A public land of a country is held in trust for the people of the whole country[i].  Congress determines how that trust must be administered.  Public lands are such lands subject to sale or other disposal under general laws, excluding those to which any claims or rights of others are attached.  The Federal Land Policy and Management Act (FLPMA) require an authorized person to prepare and maintain an inventory of all public lands[ii].

It is to be noted that the Supreme Court of the U.S. recognized that exclusive jurisdiction can be acquired with the consent of the state legislature by cession.  If a land is adopted by the U.S. for its grant, then the grant cannot be collaterally impeached.  However, property rights that vested prior to the cession of the land will be protected, even if the U.S. claims the granted land for purposes of national defense.  It was observed in Stockard v. McGary, 120 Tenn. 180 (Tenn. 1907) that an entry is not indispensably necessary to the validity of a grant.  It was also found that neither entry nor survey is necessary to the validity of a grant.

A confirmation of title protects only the asserted claim and does not recognize the validity of the whole grant, even if the claimed land is less than that covered in the original grant.  It is to be noted that a confirmation in the name of the original grantee, divesting the legal title of the U.S. is binding on the government and on the assignees[iii].  A grant may be made by a law, as well as a patent pursuant to a law.  It is to be noted that a patent is an instrument by which the U.S. conveys title to public lands.  Until the patent issues, the fee of the land is in the U.S.[iv].

An individual’s rights in land granted by a foreign government are determined by the laws of the foreign government as they existed at the time of the grant of lands.  Further, there is no principle of public law that prohibits a citizen of a conquering country from purchasing property in the territory acquired.  Similarly, the principles of the U.S. government cannot forbid it[v].

In Republic Aviation Corp. v. Lowe, 69 F. Supp. 472 (D.N.Y. 1946), it was observed that the territory of a foreign government can be acquired by cession or by conquest.  Cession of territory involves the transfer of sovereignty by means of an agreement between the ceding and the acquiring states.  Conquest is the taking of possession of territory of an enemy state by force.

Similarly, when the legislature of a state consent to the purchase of land by the U.S., its consent may be accompanied by such reservations or conditions that are not inconsistent with the free and effective use of the land for the public purposes intended.  However, in the absence of reservations in the consenting act, federal jurisdiction over land acquired by the U.S. by consent of the state is exclusive of state authority[vi].

It is to be noted that the intention of the grantor is to be considered in the interpretation of a land grant of a superseded government.  Similarly, the conduct of the government that succeeded to the territory may also be considered in order to determine the limits of an ambiguous grant of a predecessor government.

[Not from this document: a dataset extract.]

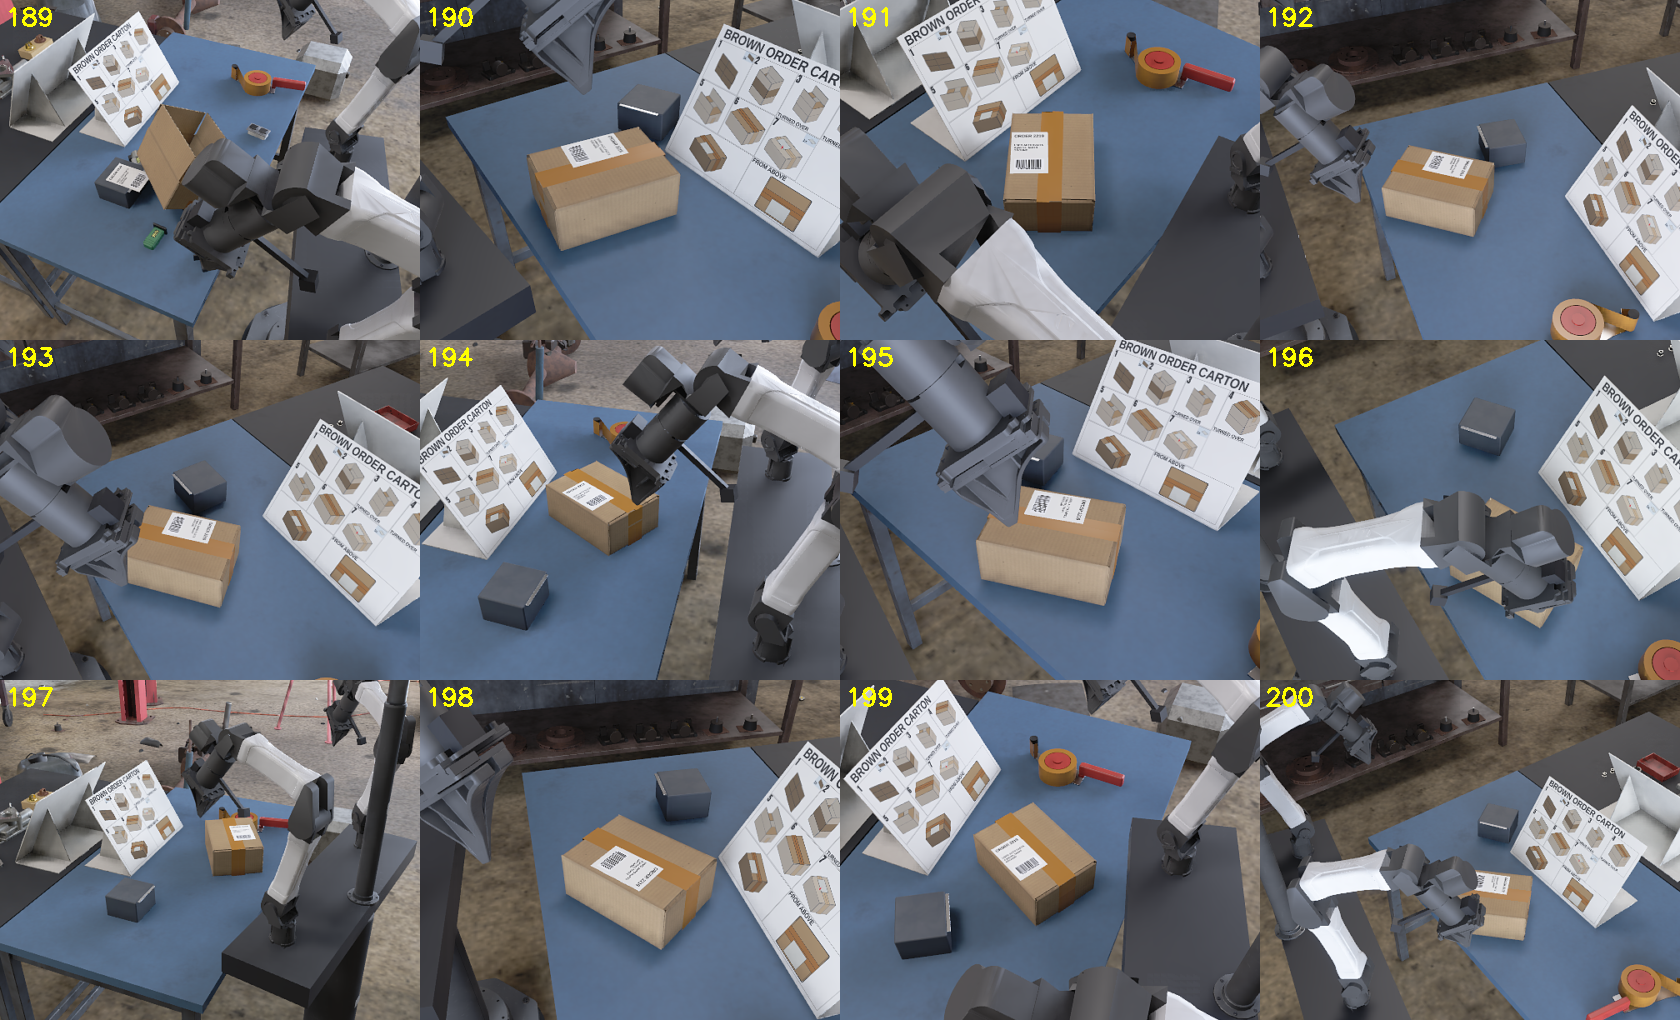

If a grant conveys a tract described by metes and bounds, the land under water as well as other land will pass if it is within the limits of the grant.  In other words, a grantee can acquire by his/her deed only the lands described in it by metes and bounds, and with sufficient certainty to enable a person of reasonable skill to locate it.  S/he cannot acquire lands outside of the description by way of appurtenance or accession[vii].

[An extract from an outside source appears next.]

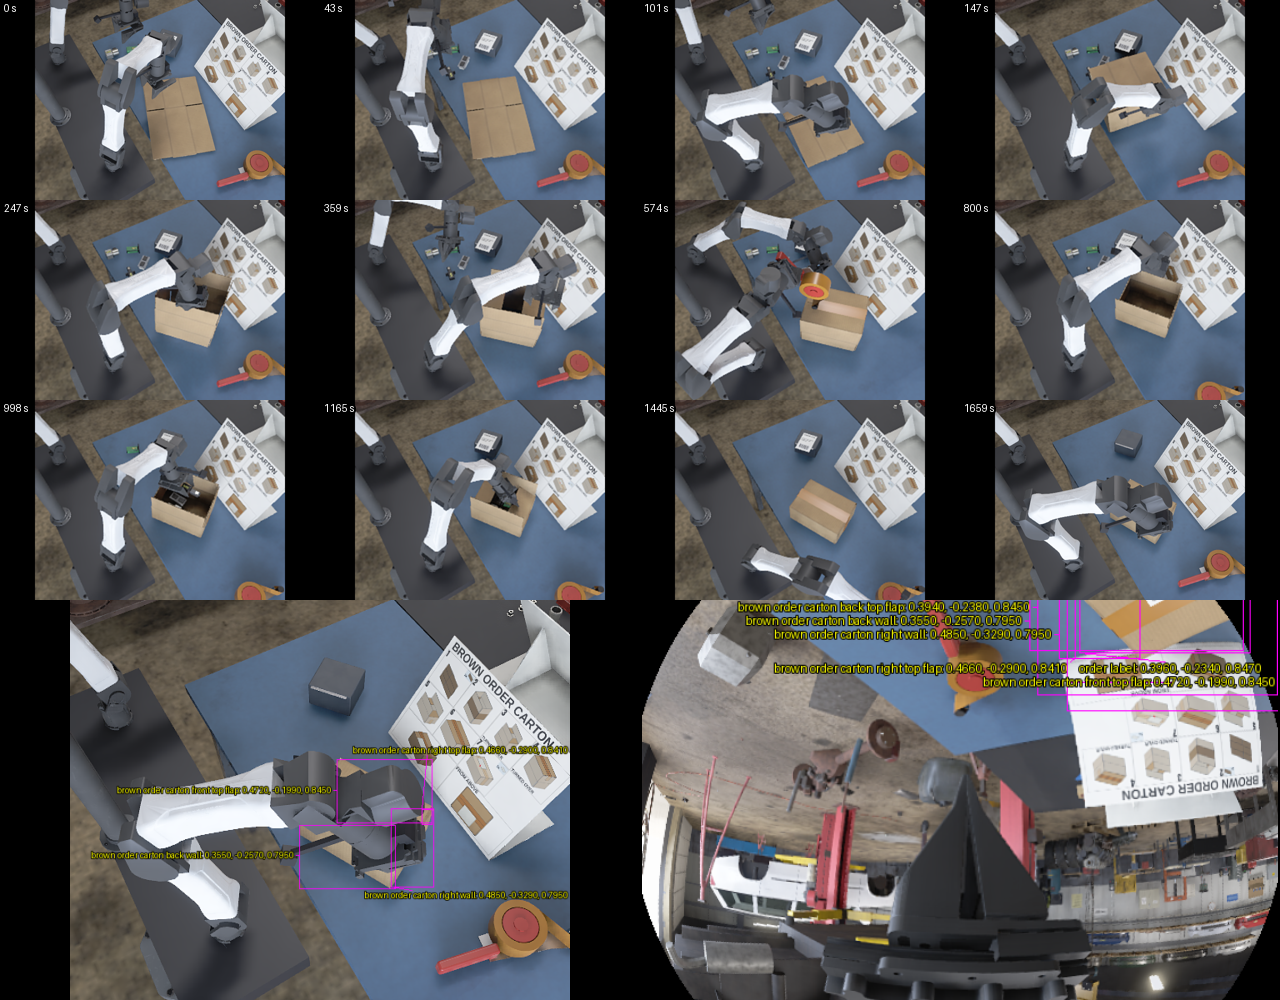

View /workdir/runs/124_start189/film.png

In United States v. Green, 185 U.S. 256 (U.S. 1902), the U.S. government promised to respect the property of Mexicans.  The cession will not increase rights.  There is no duty upon the U.S government to recognize the validity of a grant to any area of greater extent than was recognized by the government of Mexico.  If the Mexican government had a right to compel payment for an overplus or resell such overplus to a third party, then the U.S. government is under no moral or legal obligations to consider such overplus.  However, it may equitably treat the grant as limited to the area purchased and paid for.

[i] United States v. Gardner, 903 F. Supp. 1394 (D. Nev. 1995).

[ii] 43 USCS § 1711.

[iii] United States v. Covilland, 66 U.S. 339 (U.S. 1861).

[iv] Schell v. White, 80 Ariz. 156 (Ariz. 1956).

[v] Hart v. Gould, 119 Cal. App. 2d 231 (Cal. App. 1953).

[vi] Commonwealth v. King, 252 Ky. 699 (Ky. 1934).

[vii] Houston Bros. v. Grant, 112 Miss. 465 (Miss. 1916).